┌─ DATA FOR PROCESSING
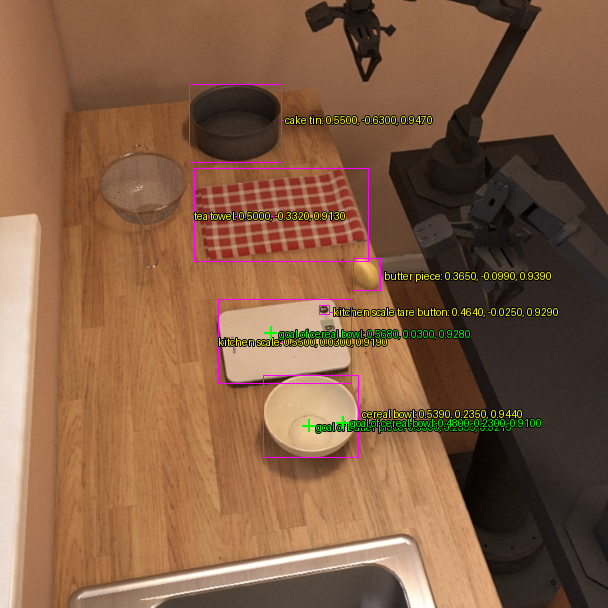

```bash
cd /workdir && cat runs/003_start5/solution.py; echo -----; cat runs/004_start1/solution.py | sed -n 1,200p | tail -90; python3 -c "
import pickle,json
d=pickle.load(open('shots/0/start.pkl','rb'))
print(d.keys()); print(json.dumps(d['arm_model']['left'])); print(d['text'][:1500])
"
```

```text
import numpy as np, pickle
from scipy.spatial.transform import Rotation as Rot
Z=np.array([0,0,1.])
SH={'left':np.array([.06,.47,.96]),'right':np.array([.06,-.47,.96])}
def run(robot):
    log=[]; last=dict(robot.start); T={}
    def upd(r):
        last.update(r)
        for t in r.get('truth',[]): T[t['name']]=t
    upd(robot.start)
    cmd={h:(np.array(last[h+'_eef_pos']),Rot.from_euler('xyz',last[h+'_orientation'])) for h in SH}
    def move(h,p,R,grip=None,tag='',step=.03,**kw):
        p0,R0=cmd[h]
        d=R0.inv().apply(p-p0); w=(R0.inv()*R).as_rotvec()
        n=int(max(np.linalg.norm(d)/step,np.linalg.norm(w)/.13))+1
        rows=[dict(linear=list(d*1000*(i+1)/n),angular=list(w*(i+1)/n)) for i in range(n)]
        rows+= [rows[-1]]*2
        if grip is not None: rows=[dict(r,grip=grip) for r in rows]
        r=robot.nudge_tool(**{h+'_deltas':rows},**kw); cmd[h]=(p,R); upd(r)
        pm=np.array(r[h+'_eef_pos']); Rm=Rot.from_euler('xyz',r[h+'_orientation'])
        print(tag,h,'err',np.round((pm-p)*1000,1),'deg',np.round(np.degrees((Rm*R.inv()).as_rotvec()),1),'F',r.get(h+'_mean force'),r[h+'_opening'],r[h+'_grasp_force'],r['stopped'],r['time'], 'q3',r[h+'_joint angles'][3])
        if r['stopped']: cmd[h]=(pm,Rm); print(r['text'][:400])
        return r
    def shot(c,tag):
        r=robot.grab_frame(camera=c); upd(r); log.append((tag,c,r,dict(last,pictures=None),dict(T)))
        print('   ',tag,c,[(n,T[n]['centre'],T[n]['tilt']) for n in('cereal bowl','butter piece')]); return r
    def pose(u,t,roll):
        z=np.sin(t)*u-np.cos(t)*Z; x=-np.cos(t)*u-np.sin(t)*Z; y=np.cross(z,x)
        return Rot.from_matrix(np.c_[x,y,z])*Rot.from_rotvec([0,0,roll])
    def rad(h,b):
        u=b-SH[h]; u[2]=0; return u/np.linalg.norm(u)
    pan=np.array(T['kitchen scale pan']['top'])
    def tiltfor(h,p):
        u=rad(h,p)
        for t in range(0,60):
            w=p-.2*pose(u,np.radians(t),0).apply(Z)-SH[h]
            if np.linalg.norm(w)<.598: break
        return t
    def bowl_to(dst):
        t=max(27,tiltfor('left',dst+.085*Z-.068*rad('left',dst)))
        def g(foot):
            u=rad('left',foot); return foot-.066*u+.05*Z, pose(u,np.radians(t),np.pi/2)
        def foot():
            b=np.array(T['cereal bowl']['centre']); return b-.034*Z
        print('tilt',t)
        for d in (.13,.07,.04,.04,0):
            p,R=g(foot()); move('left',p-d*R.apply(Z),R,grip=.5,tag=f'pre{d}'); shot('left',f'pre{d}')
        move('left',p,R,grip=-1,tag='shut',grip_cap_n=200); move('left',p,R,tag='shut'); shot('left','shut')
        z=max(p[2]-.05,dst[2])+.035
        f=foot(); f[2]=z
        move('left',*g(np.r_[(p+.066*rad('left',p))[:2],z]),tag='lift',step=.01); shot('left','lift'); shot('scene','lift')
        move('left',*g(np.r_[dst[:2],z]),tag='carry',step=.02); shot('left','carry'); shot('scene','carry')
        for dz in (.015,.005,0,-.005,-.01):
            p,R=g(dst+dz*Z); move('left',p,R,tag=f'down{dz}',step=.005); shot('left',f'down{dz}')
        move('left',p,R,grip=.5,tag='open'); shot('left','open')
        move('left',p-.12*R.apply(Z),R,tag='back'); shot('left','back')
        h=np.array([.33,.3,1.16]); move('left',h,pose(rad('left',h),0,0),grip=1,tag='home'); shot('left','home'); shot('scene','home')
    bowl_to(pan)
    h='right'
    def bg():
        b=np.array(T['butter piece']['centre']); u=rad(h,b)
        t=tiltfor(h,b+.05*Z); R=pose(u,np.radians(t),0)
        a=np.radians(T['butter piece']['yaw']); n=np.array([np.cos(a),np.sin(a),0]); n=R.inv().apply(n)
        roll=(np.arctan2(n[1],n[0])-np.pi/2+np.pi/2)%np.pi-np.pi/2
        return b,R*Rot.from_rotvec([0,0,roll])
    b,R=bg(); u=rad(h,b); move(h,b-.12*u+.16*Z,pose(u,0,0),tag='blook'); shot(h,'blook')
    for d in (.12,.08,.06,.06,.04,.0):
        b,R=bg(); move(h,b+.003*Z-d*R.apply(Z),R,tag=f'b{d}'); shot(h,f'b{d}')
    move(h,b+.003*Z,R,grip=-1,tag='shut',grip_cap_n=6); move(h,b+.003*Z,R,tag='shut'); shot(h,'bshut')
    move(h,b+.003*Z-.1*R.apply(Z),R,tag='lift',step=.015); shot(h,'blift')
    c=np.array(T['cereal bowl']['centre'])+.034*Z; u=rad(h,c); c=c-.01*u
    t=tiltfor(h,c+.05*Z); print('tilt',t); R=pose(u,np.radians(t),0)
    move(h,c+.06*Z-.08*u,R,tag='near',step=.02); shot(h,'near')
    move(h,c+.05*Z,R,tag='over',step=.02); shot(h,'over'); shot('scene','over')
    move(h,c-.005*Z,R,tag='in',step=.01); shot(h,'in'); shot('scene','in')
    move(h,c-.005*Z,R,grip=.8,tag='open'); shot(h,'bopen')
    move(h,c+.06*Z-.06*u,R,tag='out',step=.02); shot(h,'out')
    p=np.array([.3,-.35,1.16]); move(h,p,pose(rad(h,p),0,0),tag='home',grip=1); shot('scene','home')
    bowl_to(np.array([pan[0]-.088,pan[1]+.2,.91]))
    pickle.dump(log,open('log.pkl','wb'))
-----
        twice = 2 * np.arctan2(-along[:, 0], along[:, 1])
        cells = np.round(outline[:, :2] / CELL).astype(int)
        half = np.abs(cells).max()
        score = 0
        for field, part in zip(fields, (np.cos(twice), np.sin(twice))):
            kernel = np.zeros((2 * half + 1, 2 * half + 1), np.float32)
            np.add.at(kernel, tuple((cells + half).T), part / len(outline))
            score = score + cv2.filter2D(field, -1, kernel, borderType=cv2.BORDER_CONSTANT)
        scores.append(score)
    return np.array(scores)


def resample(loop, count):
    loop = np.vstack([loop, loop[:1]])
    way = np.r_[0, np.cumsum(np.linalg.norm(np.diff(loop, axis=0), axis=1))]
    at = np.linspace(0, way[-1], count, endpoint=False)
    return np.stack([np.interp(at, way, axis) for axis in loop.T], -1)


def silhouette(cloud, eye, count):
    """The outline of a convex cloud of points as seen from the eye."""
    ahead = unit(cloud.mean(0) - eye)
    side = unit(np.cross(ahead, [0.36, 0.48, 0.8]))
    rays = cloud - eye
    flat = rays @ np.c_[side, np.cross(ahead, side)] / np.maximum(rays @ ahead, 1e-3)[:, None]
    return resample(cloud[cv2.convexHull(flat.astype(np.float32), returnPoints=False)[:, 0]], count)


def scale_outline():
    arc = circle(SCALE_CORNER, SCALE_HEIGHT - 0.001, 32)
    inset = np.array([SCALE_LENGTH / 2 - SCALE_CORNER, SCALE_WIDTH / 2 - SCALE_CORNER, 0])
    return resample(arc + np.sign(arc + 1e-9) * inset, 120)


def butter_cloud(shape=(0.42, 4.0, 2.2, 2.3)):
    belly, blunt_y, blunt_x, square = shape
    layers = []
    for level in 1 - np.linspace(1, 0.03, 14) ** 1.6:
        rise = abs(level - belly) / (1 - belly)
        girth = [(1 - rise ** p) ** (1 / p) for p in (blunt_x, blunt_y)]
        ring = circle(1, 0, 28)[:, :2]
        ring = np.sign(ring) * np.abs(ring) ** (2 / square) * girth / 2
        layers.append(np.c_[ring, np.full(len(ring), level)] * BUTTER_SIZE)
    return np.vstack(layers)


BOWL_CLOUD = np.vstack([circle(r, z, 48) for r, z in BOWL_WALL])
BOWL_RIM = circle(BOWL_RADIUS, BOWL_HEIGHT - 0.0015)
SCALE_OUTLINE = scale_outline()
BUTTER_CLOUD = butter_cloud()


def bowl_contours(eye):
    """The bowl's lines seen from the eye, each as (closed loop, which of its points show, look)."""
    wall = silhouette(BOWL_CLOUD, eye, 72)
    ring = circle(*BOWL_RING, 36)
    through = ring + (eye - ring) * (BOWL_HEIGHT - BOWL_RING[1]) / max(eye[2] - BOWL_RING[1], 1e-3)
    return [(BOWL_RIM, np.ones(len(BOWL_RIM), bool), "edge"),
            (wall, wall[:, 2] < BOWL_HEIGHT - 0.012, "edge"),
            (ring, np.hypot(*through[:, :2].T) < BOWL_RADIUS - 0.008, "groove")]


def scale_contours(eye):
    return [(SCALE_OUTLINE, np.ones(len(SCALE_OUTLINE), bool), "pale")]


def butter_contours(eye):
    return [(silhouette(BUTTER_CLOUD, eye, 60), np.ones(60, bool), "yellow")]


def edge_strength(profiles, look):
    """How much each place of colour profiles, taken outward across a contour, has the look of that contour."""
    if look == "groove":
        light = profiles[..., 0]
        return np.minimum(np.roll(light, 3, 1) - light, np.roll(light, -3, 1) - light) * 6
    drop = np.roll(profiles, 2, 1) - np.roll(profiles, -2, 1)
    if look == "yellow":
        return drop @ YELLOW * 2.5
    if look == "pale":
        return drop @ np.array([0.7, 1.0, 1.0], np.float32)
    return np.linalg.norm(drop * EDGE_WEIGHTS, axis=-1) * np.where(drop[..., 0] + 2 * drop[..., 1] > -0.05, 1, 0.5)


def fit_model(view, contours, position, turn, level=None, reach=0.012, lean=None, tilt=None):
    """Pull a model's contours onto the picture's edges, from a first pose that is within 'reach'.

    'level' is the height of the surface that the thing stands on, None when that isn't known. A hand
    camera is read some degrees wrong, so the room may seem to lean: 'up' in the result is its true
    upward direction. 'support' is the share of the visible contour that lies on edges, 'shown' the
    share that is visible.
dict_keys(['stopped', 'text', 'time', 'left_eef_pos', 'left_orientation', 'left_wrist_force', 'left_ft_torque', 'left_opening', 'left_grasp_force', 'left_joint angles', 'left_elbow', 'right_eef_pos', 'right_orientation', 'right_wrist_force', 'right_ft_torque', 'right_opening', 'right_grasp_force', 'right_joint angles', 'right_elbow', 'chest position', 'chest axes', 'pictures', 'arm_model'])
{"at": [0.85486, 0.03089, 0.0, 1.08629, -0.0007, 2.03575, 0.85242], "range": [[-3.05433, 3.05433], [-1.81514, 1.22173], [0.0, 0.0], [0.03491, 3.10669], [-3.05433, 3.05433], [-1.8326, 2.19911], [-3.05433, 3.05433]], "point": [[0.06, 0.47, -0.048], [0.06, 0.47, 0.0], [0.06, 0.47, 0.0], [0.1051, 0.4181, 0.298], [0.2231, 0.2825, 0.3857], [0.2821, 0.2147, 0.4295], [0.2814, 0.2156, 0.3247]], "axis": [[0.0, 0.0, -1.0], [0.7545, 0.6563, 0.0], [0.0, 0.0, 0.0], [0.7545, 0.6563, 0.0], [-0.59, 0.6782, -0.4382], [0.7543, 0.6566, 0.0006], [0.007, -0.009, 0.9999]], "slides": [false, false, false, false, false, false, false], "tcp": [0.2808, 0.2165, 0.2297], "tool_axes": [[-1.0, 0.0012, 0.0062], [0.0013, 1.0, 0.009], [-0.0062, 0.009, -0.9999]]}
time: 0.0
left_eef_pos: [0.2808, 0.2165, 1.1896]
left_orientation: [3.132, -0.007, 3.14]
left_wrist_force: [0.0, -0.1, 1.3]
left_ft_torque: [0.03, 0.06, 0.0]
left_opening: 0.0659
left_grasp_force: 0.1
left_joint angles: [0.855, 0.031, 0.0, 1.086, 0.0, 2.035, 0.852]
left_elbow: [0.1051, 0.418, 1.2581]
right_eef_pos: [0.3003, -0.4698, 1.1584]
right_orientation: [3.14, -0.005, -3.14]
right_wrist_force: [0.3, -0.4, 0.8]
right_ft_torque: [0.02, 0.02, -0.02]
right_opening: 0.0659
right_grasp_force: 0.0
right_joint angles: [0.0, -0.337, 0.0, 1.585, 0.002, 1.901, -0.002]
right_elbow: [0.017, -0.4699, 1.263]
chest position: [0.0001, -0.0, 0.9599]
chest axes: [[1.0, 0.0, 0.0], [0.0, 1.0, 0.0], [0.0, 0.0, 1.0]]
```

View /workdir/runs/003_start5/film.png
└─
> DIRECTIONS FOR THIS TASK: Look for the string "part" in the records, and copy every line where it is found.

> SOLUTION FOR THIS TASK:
        for field, part in zip(fields, (np.cos(twice), np.sin(twice))):
            np.add.at(kernel, tuple((cells + half).T), part / len(outline))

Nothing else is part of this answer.